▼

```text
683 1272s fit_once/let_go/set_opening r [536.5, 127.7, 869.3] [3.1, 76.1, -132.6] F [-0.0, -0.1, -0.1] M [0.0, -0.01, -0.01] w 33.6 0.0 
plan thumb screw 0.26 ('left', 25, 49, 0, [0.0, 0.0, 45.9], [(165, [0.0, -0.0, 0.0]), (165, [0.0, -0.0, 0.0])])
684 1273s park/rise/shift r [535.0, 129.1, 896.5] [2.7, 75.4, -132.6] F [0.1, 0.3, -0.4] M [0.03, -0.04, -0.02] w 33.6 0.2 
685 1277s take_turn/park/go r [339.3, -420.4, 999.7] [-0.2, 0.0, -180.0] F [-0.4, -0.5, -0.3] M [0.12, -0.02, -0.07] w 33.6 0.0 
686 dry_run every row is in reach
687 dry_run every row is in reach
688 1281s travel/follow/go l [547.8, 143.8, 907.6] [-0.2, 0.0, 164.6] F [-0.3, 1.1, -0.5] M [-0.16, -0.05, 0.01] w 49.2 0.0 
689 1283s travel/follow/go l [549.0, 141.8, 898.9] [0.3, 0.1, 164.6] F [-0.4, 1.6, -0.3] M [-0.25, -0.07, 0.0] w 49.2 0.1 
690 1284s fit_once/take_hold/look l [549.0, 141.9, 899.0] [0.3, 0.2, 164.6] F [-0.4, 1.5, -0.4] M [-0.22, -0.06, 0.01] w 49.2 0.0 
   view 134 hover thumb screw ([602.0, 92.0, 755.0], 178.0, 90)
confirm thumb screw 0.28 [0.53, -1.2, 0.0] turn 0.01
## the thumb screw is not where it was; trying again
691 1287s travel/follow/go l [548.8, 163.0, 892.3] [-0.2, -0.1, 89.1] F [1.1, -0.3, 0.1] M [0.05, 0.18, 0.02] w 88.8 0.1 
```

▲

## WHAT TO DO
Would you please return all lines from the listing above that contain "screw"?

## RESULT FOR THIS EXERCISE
plan thumb screw 0.26 ('left', 25, 49, 0, [0.0, 0.0, 45.9], [(165, [0.0, -0.0, 0.0]), (165, [0.0, -0.0, 0.0])])
   view 134 hover thumb screw ([602.0, 92.0, 755.0], 178.0, 90)
confirm thumb screw 0.28 [0.53, -1.2, 0.0] turn 0.01
## the thumb screw is not where it was; trying again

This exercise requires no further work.